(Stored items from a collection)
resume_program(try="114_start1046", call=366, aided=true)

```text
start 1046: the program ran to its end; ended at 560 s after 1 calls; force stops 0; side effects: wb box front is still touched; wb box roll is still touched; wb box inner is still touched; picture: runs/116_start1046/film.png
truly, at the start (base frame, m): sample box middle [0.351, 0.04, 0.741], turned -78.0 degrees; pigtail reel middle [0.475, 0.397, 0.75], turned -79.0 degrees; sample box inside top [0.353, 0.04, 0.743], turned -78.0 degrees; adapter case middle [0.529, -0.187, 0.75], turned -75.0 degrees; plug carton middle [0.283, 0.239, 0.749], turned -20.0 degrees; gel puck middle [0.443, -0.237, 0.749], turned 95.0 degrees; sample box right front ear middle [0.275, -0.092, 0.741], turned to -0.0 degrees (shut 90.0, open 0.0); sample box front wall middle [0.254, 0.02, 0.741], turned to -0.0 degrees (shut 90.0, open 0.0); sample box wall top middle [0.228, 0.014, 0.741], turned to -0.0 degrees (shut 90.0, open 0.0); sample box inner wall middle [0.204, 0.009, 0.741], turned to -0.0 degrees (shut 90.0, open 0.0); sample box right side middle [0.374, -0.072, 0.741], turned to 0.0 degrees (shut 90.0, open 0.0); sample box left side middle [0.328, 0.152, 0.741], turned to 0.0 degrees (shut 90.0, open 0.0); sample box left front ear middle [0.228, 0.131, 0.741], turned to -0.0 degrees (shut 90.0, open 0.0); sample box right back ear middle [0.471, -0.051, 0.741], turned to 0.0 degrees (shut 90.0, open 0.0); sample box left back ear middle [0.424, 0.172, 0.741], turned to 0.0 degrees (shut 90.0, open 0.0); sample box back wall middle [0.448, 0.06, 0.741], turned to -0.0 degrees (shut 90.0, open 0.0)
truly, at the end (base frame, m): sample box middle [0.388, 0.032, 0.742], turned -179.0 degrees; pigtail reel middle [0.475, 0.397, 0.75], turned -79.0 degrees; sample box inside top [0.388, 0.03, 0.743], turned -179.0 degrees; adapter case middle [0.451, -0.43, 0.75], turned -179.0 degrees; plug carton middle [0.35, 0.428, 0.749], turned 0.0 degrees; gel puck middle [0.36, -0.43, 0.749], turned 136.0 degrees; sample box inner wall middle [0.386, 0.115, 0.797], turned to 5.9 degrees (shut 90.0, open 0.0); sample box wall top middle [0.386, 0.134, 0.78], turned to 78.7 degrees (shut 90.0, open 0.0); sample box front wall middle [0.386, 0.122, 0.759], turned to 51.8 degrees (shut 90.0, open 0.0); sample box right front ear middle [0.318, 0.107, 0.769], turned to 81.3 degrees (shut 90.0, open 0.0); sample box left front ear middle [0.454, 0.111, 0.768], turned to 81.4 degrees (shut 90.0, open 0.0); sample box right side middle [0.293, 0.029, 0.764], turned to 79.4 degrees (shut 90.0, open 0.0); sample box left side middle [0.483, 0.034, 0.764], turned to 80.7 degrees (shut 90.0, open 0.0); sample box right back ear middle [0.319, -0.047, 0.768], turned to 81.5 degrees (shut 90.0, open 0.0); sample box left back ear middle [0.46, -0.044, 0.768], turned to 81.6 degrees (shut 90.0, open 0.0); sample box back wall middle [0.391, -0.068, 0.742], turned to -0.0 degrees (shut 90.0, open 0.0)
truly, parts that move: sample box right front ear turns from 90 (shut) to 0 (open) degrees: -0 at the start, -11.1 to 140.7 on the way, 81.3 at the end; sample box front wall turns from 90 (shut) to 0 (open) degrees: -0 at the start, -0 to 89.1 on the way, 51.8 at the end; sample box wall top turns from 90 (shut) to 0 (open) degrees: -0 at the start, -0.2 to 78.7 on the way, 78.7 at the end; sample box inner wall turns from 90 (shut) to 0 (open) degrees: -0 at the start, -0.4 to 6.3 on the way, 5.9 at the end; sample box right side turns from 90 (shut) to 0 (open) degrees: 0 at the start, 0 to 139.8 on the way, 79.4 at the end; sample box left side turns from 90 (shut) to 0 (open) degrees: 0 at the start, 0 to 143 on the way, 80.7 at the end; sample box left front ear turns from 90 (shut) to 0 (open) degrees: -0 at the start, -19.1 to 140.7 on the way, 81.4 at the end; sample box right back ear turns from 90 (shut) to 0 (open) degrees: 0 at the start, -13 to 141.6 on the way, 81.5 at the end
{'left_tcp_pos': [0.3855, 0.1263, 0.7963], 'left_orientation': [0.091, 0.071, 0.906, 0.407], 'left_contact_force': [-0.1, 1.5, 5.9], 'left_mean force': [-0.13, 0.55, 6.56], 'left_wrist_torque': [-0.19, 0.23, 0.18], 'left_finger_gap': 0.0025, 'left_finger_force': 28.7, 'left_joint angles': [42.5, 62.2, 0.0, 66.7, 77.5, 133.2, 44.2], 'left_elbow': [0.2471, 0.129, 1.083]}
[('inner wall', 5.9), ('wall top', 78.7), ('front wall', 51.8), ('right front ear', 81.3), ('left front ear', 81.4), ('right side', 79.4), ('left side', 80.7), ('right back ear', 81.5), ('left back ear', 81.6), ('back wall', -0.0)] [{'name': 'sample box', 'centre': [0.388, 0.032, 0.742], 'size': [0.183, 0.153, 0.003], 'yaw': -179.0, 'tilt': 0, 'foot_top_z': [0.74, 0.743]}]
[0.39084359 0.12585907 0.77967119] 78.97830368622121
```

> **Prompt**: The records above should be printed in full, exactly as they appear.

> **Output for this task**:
resume_program(try="114_start1046", call=366, aided=true)

```text
start 1046: the program ran to its end; ended at 560 s after 1 calls; force stops 0; side effects: wb box front is still touched; wb box roll is still touched; wb box inner is still touched; picture: runs/116_start1046/film.png
truly, at the start (base frame, m): sample box middle [0.351, 0.04, 0.741], turned -78.0 degrees; pigtail reel middle [0.475, 0.397, 0.75], turned -79.0 degrees; sample box inside top [0.353, 0.04, 0.743], turned -78.0 degrees; adapter case middle [0.529, -0.187, 0.75], turned -75.0 degrees; plug carton middle [0.283, 0.239, 0.749], turned -20.0 degrees; gel puck middle [0.443, -0.237, 0.749], turned 95.0 degrees; sample box right front ear middle [0.275, -0.092, 0.741], turned to -0.0 degrees (shut 90.0, open 0.0); sample box front wall middle [0.254, 0.02, 0.741], turned to -0.0 degrees (shut 90.0, open 0.0); sample box wall top middle [0.228, 0.014, 0.741], turned to -0.0 degrees (shut 90.0, open 0.0); sample box inner wall middle [0.204, 0.009, 0.741], turned to -0.0 degrees (shut 90.0, open 0.0); sample box right side middle [0.374, -0.072, 0.741], turned to 0.0 degrees (shut 90.0, open 0.0); sample box left side middle [0.328, 0.152, 0.741], turned to 0.0 degrees (shut 90.0, open 0.0); sample box left front ear middle [0.228, 0.131, 0.741], turned to -0.0 degrees (shut 90.0, open 0.0); sample box right back ear middle [0.471, -0.051, 0.741], turned to 0.0 degrees (shut 90.0, open 0.0); sample box left back ear middle [0.424, 0.172, 0.741], turned to 0.0 degrees (shut 90.0, open 0.0); sample box back wall middle [0.448, 0.06, 0.741], turned to -0.0 degrees (shut 90.0, open 0.0)
truly, at the end (base frame, m): sample box middle [0.388, 0.032, 0.742], turned -179.0 degrees; pigtail reel middle [0.475, 0.397, 0.75], turned -79.0 degrees; sample box inside top [0.388, 0.03, 0.743], turned -179.0 degrees; adapter case middle [0.451, -0.43, 0.75], turned -179.0 degrees; plug carton middle [0.35, 0.428, 0.749], turned 0.0 degrees; gel puck middle [0.36, -0.43, 0.749], turned 136.0 degrees; sample box inner wall middle [0.386, 0.115, 0.797], turned to 5.9 degrees (shut 90.0, open 0.0); sample box wall top middle [0.386, 0.134, 0.78], turned to 78.7 degrees (shut 90.0, open 0.0); sample box front wall middle [0.386, 0.122, 0.759], turned to 51.8 degrees (shut 90.0, open 0.0); sample box right front ear middle [0.318, 0.107, 0.769], turned to 81.3 degrees (shut 90.0, open 0.0); sample box left front ear middle [0.454, 0.111, 0.768], turned to 81.4 degrees (shut 90.0, open 0.0); sample box right side middle [0.293, 0.029, 0.764], turned to 79.4 degrees (shut 90.0, open 0.0); sample box left side middle [0.483, 0.034, 0.764], turned to 80.7 degrees (shut 90.0, open 0.0); sample box right back ear middle [0.319, -0.047, 0.768], turned to 81.5 degrees (shut 90.0, open 0.0); sample box left back ear middle [0.46, -0.044, 0.768], turned to 81.6 degrees (shut 90.0, open 0.0); sample box back wall middle [0.391, -0.068, 0.742], turned to -0.0 degrees (shut 90.0, open 0.0)
truly, parts that move: sample box right front ear turns from 90 (shut) to 0 (open) degrees: -0 at the start, -11.1 to 140.7 on the way, 81.3 at the end; sample box front wall turns from 90 (shut) to 0 (open) degrees: -0 at the start, -0 to 89.1 on the way, 51.8 at the end; sample box wall top turns from 90 (shut) to 0 (open) degrees: -0 at the start, -0.2 to 78.7 on the way, 78.7 at the end; sample box inner wall turns from 90 (shut) to 0 (open) degrees: -0 at the start, -0.4 to 6.3 on the way, 5.9 at the end; sample box right side turns from 90 (shut) to 0 (open) degrees: 0 at the start, 0 to 139.8 on the way, 79.4 at the end; sample box left side turns from 90 (shut) to 0 (open) degrees: 0 at the start, 0 to 143 on the way, 80.7 at the end; sample box left front ear turns from 90 (shut) to 0 (open) degrees: -0 at the start, -19.1 to 140.7 on the way, 81.4 at the end; sample box right back ear turns from 90 (shut) to 0 (open) degrees: 0 at the start, -13 to 141.6 on the way, 81.5 at the end
{'left_tcp_pos': [0.3855, 0.1263, 0.7963], 'left_orientation': [0.091, 0.071, 0.906, 0.407], 'left_contact_force': [-0.1, 1.5, 5.9], 'left_mean force': [-0.13, 0.55, 6.56], 'left_wrist_torque': [-0.19, 0.23, 0.18], 'left_finger_gap': 0.0025, 'left_finger_force': 28.7, 'left_joint angles': [42.5, 62.2, 0.0, 66.7, 77.5, 133.2, 44.2], 'left_elbow': [0.2471, 0.129, 1.083]}
[('inner wall', 5.9), ('wall top', 78.7), ('front wall', 51.8), ('right front ear', 81.3), ('left front ear', 81.4), ('right side', 79.4), ('left side', 80.7), ('right back ear', 81.5), ('left back ear', 81.6), ('back wall', -0.0)] [{'name': 'sample box', 'centre': [0.388, 0.032, 0.742], 'size': [0.183, 0.153, 0.003], 'yaw': -179.0, 'tilt': 0, 'foot_top_z': [0.74, 0.743]}]
[0.39084359 0.12585907 0.77967119] 78.97830368622121
```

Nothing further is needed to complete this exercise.